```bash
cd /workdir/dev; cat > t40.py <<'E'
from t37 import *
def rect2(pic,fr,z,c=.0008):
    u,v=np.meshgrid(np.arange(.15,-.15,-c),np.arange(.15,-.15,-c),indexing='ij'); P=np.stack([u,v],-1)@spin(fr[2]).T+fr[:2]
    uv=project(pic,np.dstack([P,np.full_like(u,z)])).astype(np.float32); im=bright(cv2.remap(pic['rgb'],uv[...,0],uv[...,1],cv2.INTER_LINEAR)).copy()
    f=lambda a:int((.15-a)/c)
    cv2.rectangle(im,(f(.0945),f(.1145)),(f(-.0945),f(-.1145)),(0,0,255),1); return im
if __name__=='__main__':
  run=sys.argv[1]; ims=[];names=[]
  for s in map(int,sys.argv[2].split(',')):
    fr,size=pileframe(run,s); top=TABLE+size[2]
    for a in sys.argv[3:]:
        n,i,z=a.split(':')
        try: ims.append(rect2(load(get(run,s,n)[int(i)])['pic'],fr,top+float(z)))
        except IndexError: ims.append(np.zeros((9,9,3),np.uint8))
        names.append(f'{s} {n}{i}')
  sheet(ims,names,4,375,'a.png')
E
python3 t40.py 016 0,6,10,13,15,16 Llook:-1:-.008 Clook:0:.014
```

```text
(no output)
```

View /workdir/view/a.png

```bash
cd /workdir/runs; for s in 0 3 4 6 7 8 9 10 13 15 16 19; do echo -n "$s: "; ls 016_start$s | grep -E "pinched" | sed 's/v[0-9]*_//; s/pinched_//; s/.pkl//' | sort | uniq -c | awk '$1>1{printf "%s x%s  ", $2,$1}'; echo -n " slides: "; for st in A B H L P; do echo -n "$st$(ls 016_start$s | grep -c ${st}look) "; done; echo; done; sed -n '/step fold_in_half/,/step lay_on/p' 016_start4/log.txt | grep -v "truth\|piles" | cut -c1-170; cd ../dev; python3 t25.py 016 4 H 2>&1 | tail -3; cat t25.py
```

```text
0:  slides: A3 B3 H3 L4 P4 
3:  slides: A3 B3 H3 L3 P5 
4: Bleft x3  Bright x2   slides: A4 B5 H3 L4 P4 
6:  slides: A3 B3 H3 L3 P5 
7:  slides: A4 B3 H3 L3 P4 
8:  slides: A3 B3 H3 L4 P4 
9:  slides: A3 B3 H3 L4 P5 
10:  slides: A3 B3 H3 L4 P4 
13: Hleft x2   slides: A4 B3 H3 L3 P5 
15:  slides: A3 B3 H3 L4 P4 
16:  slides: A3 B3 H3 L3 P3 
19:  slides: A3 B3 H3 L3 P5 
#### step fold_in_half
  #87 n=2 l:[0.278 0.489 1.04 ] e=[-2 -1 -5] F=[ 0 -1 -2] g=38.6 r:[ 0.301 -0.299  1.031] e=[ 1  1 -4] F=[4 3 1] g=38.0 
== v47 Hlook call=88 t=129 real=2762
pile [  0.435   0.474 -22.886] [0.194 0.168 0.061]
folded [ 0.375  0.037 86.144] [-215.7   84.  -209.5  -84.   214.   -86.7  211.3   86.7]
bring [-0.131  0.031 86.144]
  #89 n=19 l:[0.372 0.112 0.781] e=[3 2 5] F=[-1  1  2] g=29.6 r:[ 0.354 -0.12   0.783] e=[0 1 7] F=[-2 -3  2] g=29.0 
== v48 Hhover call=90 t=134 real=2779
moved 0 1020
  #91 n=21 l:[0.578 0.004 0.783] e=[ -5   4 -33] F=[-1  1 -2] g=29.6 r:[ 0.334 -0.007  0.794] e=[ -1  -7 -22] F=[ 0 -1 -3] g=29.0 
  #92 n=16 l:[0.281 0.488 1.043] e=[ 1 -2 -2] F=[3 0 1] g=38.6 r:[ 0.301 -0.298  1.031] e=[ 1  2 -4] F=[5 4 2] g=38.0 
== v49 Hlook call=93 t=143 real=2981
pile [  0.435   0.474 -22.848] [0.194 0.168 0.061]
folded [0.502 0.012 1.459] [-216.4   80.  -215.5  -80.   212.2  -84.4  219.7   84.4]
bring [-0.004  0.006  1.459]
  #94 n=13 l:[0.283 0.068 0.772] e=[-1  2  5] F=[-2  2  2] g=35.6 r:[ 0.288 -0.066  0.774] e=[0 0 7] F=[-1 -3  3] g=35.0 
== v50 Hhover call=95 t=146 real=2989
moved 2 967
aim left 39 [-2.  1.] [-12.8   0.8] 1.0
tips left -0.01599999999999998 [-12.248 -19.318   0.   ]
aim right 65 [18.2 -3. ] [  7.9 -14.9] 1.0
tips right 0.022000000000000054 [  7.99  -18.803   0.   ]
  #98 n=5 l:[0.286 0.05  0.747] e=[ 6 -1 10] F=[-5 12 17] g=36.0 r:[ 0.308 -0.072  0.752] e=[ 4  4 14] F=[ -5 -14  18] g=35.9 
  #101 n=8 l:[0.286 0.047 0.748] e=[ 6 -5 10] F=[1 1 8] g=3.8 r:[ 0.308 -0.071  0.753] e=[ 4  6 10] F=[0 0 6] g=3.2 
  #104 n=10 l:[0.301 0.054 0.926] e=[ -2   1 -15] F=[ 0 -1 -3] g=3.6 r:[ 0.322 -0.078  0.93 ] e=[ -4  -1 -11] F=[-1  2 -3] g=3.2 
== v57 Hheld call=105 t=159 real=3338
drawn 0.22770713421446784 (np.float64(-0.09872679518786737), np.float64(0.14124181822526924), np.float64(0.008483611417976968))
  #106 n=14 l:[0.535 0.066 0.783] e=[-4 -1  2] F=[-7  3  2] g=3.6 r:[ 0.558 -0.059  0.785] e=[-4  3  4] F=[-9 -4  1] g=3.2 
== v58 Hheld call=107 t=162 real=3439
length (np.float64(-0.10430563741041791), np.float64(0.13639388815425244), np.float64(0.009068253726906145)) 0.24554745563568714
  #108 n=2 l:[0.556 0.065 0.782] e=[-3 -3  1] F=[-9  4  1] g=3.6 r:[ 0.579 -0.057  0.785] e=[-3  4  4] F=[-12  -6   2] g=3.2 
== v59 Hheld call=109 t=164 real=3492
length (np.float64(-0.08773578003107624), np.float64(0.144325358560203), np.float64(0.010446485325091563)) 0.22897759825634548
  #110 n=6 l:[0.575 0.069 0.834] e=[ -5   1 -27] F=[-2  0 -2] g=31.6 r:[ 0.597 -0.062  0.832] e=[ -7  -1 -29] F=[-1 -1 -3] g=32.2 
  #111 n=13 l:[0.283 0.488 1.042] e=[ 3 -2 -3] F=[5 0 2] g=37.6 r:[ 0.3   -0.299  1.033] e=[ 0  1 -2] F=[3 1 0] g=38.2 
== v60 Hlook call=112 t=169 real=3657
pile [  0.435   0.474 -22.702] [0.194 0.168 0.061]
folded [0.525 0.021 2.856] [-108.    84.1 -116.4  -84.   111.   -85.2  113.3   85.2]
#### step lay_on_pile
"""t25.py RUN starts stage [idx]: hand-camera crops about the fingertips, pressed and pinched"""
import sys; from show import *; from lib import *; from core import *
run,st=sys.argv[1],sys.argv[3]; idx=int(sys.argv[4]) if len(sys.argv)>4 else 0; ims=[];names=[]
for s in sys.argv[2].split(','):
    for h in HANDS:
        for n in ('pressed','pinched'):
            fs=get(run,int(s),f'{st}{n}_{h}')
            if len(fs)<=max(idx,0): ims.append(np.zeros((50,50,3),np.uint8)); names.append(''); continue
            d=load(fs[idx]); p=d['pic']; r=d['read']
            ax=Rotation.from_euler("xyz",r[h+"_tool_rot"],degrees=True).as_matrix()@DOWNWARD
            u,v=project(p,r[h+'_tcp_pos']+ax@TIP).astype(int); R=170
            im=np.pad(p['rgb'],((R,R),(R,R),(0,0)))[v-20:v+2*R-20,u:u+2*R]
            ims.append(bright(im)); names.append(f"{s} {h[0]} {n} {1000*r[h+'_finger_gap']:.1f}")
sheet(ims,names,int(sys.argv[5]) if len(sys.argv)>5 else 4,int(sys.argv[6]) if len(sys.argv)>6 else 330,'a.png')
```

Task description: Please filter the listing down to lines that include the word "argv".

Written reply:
  run=sys.argv[1]; ims=[];names=[]
  for s in map(int,sys.argv[2].split(',')):
    for a in sys.argv[3:]:
run,st=sys.argv[1],sys.argv[3]; idx=int(sys.argv[4]) if len(sys.argv)>4 else 0; ims=[];names=[]
for s in sys.argv[2].split(','):
sheet(ims,names,int(sys.argv[5]) if len(sys.argv)>5 else 4,int(sys.argv[6]) if len(sys.argv)>6 else 330,'a.png')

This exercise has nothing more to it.